Reynolds, following two decades at cross-town rival Fidelity, was
lured to Putnam to turn around the once-ailing firm. With its
mutual fund business once again on the rise, the next question is:
What can Putnam do for the world’s largest asset owners?
Robert Reynolds
Putnam Rising
The first order of business was, admittedly, to turn around the mutual funds. I came from Fidelity, clearly
a rival, and Putnam had had those problems after 2003. I was hired after Power Corporation of Canada
purchased Putnam for the express purpose of doing this, but we’re more than mutual funds. We’re a
three-legged stool: mutual funds are one leg, the 401(k)/rollover business is one, and then there is
the institutional asset management business. Our institutional lineup is driven by two major product
lines: fixed-income and absolute return. Our effort in the U.S. has been focused on the pension side
of things, both public and private. Internationally, that also includes sovereign funds. In the past two
years, eight sovereign funds have hired us. This says a lot—these funds are so big, so prominent in the
institutional space, so it’s a nice touch. When you’re competing for their business, you’re competing against
the rest of the world. The Putnam brand clearly took a hit in the U.S. after 2003—but the brand outside
the U.S. remained quite strong. We have clients from China, Singapore, the Far East, the Nordic area—
they’ve all come to us in the last two years. That says that, overall, the Putnam brand has experienced
a significant revitalization. I think it’s all about the people and process. The fixed-income team
has been together for a decade; Jeff Knight’s team, which does our absolute return strategies, has been
together for 15 years. With equity, however, we rebuilt the process. It was a team-accountability approach;
we moved it to get back more individual accountability. The most noticeable change to emerge in
the institutional market over the last 10 to 15 years has been the increasing demand for non-U.S. and
alternative products. Looking at the next 10 to 15 years, I think there will be an expanded use of absolute
return strategies by institutions (as a management tool to mitigate volatility). Industry growth—if you
take out IRA and 401(k)—will likely come from outside the U.S., including the sovereign wealth space.

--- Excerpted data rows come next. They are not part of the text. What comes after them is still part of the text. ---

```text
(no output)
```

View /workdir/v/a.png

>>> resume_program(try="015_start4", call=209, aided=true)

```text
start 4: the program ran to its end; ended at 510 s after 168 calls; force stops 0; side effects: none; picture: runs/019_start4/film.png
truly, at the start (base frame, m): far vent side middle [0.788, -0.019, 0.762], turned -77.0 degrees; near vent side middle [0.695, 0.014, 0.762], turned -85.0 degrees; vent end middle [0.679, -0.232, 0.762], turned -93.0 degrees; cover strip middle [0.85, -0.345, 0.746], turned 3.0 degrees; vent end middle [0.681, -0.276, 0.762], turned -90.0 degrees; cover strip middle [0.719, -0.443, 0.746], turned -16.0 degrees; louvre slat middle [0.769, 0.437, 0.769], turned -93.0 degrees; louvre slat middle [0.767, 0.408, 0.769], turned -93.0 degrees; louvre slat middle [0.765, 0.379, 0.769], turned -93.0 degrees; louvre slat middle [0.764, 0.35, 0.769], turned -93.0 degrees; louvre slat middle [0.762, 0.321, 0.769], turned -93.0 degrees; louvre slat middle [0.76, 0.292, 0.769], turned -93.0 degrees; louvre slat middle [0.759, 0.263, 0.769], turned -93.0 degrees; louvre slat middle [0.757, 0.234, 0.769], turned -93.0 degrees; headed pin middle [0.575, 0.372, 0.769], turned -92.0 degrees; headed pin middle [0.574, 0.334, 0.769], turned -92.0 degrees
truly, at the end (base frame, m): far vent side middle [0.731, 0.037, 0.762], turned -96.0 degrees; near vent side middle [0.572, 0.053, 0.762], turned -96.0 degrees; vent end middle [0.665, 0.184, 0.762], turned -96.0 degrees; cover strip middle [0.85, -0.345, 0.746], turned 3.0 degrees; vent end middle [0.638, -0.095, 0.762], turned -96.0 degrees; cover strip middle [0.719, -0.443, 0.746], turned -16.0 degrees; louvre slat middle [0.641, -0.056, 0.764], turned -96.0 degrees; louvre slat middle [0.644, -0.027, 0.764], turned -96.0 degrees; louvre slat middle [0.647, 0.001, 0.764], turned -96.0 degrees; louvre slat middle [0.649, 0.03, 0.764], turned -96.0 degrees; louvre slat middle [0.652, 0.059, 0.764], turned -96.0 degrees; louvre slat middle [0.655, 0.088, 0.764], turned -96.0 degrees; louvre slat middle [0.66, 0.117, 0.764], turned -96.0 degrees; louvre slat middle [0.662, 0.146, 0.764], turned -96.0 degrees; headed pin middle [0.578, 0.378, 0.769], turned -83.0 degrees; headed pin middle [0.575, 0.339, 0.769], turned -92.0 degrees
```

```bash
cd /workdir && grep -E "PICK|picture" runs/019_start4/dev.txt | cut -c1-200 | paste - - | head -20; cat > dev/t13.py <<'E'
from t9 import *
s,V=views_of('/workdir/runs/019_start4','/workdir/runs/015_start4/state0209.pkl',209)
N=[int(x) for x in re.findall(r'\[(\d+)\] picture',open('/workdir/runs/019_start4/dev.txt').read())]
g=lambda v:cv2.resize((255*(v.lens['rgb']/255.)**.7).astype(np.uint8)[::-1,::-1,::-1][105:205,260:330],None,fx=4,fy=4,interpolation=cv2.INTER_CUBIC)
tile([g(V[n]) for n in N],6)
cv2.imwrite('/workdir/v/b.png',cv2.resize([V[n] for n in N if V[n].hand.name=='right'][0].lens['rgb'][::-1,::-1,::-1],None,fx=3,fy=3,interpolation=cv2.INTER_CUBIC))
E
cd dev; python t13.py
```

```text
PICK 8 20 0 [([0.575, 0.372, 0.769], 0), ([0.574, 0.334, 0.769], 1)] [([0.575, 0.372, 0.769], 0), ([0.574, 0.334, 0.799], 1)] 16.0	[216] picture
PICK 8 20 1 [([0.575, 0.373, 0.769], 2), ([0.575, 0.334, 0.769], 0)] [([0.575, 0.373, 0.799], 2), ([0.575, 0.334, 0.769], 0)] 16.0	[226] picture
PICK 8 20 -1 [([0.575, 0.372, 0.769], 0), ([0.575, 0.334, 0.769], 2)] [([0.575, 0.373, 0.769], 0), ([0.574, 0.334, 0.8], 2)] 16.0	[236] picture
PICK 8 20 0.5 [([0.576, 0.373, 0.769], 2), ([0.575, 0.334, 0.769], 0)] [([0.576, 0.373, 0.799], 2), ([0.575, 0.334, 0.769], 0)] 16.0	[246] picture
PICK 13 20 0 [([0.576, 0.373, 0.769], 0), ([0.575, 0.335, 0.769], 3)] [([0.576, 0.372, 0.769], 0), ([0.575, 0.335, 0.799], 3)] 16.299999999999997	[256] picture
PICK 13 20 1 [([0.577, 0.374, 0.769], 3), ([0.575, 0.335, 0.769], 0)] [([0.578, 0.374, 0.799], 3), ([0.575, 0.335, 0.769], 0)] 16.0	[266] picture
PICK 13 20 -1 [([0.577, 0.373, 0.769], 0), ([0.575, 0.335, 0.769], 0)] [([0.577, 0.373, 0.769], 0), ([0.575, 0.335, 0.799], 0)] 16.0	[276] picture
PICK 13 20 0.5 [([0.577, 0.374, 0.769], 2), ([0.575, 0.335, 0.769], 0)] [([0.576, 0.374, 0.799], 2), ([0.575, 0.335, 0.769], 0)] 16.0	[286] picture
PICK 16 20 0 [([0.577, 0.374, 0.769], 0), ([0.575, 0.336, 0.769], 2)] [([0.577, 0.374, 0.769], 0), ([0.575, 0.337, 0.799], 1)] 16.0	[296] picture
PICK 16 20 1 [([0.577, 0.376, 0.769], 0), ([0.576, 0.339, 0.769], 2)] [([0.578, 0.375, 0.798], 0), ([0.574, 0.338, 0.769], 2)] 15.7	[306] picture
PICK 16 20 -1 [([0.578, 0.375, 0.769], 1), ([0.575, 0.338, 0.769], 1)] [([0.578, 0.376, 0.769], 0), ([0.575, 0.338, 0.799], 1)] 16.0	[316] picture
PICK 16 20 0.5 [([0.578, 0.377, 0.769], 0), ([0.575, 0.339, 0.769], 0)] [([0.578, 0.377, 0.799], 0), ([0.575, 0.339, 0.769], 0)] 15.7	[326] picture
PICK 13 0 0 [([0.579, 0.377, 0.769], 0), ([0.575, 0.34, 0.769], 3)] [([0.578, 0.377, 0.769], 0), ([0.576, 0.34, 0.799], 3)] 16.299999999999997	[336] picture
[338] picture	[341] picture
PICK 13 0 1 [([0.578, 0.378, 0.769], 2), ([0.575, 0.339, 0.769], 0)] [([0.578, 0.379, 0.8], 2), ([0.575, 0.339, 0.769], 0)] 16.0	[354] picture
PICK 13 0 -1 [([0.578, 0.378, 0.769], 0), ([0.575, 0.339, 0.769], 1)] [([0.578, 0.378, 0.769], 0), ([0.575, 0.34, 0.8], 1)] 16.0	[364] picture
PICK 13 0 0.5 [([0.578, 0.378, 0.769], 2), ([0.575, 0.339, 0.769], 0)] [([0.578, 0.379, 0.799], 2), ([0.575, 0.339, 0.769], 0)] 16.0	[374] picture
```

Everyone fears the unstable environment but, really, everyone will be dealt the same hand. It’s how
you play that hand that matters. We feel that, by bringing in new people and supporting our top managers,
we can play that hand better than the next guy. There are, of course, still pockets we need to get better
at. If you are a top-quartile performer, if you can develop that across the board, then you can ride out
fads. We need to be top-quartile in everything we do. We want to put the best team on the field each day.
We’re turning around. We went from nearly last to first with our mutual fund rankings. The reason
is twofold: We understood what we needed to do well, and we understood what we needed to do to fix it.
We’re applying the same logic to our institutional business. It’s process and people. ”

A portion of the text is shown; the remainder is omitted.